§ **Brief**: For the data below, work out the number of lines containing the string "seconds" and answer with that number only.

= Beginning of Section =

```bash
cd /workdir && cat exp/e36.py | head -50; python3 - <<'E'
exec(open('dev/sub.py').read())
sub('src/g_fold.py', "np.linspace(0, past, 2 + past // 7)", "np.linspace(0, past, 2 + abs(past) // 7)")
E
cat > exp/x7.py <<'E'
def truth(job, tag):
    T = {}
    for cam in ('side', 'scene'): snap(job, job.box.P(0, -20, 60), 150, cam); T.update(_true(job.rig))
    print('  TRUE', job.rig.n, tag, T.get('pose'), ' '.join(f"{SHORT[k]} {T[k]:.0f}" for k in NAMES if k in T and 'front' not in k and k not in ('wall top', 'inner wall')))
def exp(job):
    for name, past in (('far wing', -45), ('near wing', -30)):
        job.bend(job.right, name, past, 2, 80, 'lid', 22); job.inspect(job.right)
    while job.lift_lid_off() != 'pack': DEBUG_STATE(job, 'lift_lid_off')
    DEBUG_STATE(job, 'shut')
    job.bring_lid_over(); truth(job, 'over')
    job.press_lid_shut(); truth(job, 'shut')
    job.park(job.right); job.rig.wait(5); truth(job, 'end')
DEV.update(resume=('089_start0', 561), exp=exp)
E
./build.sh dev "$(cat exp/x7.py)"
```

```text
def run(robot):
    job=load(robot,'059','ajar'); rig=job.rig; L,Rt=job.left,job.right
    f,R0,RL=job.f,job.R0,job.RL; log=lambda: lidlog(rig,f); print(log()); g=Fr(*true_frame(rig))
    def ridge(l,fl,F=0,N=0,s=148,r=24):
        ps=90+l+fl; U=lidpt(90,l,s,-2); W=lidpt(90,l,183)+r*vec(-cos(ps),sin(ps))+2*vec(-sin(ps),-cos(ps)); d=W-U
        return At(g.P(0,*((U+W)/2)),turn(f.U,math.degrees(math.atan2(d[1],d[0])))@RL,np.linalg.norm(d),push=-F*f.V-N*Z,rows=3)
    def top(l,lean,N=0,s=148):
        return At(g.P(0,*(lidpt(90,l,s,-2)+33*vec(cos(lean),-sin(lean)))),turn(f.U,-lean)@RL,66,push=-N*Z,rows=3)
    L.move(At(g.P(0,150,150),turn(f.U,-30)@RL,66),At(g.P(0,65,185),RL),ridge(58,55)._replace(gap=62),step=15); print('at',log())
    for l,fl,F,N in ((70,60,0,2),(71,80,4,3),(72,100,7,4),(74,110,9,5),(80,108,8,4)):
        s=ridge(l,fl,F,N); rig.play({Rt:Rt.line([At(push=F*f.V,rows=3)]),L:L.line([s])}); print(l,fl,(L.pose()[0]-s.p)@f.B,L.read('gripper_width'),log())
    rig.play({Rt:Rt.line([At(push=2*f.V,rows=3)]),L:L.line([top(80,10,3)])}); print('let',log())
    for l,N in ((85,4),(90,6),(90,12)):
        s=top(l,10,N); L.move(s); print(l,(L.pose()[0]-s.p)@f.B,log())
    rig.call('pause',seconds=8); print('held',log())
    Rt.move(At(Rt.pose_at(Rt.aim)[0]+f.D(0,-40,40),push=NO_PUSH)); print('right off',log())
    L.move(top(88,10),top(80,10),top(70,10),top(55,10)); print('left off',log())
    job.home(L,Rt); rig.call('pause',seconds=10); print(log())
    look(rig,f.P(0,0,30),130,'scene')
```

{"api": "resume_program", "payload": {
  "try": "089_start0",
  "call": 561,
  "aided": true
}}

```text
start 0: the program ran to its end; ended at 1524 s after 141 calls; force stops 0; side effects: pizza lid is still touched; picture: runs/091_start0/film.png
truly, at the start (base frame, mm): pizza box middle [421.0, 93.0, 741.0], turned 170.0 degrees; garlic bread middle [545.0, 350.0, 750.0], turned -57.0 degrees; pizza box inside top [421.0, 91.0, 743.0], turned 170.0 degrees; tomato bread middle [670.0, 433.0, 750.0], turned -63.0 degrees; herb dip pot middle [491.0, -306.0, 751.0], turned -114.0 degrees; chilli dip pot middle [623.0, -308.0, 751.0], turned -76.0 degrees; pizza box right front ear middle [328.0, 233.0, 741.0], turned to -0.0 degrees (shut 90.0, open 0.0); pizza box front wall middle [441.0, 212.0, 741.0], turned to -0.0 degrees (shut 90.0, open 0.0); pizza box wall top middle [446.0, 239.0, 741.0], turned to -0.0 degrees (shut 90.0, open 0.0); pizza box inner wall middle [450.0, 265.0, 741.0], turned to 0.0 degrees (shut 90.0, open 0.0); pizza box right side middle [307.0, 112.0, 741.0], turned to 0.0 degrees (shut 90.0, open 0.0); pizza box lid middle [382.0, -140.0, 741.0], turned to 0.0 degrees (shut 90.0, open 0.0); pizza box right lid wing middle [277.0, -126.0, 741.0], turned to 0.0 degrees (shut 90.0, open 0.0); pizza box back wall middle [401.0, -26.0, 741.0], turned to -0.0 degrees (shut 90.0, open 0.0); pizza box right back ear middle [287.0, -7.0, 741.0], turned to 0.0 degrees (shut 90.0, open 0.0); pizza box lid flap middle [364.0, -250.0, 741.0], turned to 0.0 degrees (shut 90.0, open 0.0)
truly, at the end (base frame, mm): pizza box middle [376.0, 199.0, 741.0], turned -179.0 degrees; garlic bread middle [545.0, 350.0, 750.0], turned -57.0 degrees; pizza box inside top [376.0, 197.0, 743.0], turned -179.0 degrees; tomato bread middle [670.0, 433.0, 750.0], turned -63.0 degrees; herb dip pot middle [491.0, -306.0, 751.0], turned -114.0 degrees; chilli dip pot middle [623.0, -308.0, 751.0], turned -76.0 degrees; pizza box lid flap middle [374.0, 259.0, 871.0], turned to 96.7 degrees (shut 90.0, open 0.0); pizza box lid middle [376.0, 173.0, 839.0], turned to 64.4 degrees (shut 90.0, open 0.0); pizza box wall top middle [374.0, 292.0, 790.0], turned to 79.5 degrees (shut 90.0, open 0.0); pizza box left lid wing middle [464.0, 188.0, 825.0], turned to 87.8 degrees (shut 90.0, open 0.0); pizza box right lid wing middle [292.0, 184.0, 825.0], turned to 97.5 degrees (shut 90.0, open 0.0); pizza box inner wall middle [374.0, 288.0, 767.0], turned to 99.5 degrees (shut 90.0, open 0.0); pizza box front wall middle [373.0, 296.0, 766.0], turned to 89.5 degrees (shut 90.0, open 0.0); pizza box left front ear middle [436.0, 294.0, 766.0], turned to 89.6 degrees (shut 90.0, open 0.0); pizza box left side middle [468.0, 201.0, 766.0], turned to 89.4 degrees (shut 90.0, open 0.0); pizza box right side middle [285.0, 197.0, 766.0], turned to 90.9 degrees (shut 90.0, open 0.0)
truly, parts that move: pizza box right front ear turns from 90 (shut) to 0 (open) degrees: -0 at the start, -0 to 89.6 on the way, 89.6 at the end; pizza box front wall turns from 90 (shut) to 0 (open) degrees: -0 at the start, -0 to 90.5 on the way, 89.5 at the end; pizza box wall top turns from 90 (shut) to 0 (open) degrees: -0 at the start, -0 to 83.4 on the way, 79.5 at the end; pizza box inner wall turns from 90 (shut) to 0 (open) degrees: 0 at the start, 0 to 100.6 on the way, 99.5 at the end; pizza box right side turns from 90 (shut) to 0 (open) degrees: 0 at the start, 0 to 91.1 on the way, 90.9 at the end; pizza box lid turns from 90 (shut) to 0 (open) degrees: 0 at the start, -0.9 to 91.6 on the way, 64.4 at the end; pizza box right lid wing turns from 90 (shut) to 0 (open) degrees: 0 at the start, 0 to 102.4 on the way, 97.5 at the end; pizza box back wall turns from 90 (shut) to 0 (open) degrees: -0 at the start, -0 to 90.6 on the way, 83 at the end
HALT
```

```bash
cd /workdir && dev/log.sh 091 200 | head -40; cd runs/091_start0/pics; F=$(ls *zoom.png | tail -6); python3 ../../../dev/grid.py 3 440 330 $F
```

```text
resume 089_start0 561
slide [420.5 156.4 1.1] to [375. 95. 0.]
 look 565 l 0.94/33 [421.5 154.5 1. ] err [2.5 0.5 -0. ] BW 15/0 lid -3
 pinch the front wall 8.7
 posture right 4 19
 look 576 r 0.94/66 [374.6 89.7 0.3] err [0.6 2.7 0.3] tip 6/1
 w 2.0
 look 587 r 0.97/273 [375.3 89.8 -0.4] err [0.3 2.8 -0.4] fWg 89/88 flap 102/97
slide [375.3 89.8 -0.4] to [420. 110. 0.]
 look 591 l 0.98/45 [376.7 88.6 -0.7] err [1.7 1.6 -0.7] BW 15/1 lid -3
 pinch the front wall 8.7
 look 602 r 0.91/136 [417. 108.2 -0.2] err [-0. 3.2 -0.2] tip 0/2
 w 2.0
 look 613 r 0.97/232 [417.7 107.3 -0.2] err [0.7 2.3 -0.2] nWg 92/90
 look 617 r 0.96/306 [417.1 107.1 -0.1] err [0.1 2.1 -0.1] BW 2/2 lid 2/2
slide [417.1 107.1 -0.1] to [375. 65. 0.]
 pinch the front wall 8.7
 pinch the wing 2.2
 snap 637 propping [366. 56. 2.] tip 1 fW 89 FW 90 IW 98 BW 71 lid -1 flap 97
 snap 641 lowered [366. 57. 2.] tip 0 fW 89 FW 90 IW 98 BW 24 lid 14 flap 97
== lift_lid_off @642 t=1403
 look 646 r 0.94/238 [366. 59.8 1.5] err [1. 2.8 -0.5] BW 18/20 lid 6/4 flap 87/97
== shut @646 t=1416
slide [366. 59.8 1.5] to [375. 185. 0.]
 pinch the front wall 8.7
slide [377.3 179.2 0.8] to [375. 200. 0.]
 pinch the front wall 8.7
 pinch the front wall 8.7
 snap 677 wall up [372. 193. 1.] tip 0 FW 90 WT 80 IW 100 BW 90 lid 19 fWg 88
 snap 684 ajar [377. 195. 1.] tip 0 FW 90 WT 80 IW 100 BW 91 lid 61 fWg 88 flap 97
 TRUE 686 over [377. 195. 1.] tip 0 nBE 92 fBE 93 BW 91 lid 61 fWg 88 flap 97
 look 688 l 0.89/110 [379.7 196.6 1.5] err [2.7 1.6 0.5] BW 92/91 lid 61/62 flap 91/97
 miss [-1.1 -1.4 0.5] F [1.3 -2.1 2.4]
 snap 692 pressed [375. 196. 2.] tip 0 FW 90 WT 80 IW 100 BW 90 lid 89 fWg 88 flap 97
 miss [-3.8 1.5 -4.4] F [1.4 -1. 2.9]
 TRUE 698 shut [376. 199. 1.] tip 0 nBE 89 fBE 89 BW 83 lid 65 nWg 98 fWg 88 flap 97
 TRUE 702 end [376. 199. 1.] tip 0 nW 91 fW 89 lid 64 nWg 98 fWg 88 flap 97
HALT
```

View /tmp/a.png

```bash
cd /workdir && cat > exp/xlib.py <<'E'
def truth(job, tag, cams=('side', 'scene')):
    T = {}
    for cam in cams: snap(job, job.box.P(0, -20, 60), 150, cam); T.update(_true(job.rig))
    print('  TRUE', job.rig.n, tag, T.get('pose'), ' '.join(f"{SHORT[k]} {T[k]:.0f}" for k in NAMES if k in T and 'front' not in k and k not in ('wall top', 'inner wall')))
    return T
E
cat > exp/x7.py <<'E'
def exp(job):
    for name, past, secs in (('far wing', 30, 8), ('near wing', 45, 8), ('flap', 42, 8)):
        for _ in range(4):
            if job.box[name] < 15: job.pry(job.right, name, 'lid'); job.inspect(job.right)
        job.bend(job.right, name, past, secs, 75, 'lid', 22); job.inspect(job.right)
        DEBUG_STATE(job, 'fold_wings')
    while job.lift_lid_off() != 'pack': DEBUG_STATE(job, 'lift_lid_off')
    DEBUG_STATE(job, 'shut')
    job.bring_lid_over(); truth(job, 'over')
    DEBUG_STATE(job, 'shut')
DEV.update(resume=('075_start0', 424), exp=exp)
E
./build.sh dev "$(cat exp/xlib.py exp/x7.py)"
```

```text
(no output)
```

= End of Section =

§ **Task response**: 2